Who can be in our gender inclusive cabin? Is this cabin only for non-binary or transgender campers?
This cabin is open to campers of all gender identities! We encourage campers who would like to be in a cabin with their siblings or friends who use different pronouns to opt into the gender inclusive cabin. We also want to emphasize that if your camper identifies as non-binary, transgender, gender fluid or uses they/them pronouns, they are also free to choose which cabin is best suited for them. If a non-binary camper would prefer to be in a female or male spectrum cabin we fully support this decision and will always defer to their preference. Depending on the number of campers each week who choose to opt in to the gender inclusive cabin, we may offer more than one such cabin each week.
Who will be in charge of the gender inclusive cabin? What will their gender be?
Our policy of camper gender affirmation and inclusion also extends to our staff members. Counsellors and Counsellors in Training (CIT) will be asked what cabins they feel comfortable overseeing and will be assigned accordingly. All of our staff have been trained in creating gender inclusive spaces and will be held accountable to a rigorous code of conduct and standard of professionalism. We are confident that any staff member or CIT charged with overseeing our gender inclusive cabin will uphold our guidelines and policies regarding workplace conduct.

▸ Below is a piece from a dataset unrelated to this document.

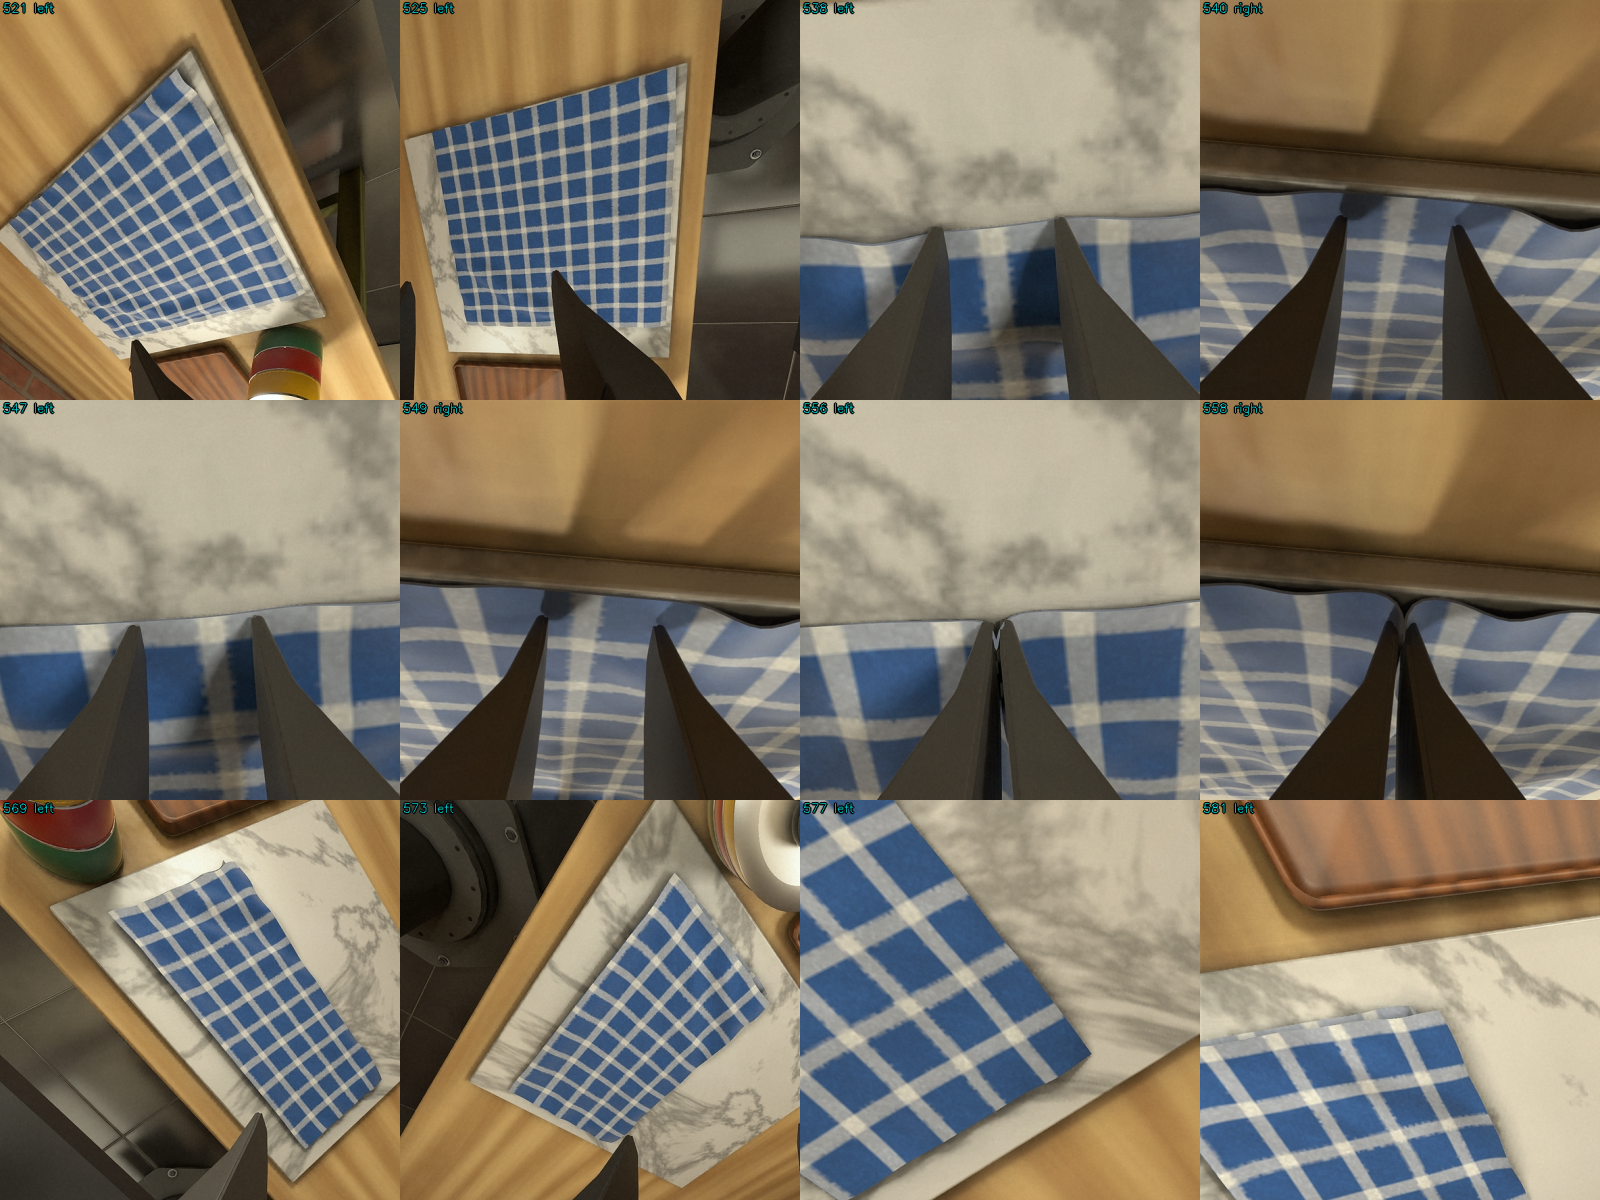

Where will campers get changed?
Over the last few years, Sherbrooke Lake has been rebuilding and upgrading all of our cabins. Currently all but one of our nine cabins is newly constructed and equipped with a private changing area for campers to use. This ensures that campers in these cabins have access to privacy while getting dressed throughout the day. Only the eight cabins equipped with change rooms will be in use this summer.
What about bathrooms?
At Sherbrooke we love our latrines! Each of our outhouses is a single stall, private toilet that can be used by any camper or staff member.
If you have any further questions about our Gender Inclusive Cabin or Gender Inclusion policy, please contact us through any of the following emails: Registration@sherbrookelakecamp.org, firstname.lastname@example.org, email@example.com
*If you are unsure or curious about some of the terminology used in the statements above, here are some helpful definitions:
Gender Identity: Every person has a gender identity. This identity is constituted by the way we choose to dress, the pronouns we use and the way we understand ourselves as individuals. Gender identity is different from sexuality which refers to a person’s sexual orientation. Gender identity is also different from a person's sexual identity which is characterized by physical attributes of a person’s body, including their genitalia, reproductive organs and hormones.
Non-binary: Adjective. The term non-binary refers to a gender identity that does not directly reflect or represent the traits and qualities of male/female or traditionally masculine/feminine gender identities. People who identify as non-binary may feel more comfortable presenting as a blend of both male and female gender identities, they may identify with neither masculine nor feminine gender expressions or they may gravitate more towards one while still not feeling that they are a boy or a girl. Non-binary people often use they/them pronouns, altough some also identify with she/they, he/they, etc. Non-binary gender identities are equally valid forms of gender expression as binary expressions of boy and girl. At camp we recognize that there is no one way to be non-binary and respect and welcome all forms of gender expression that may be considered non-binary.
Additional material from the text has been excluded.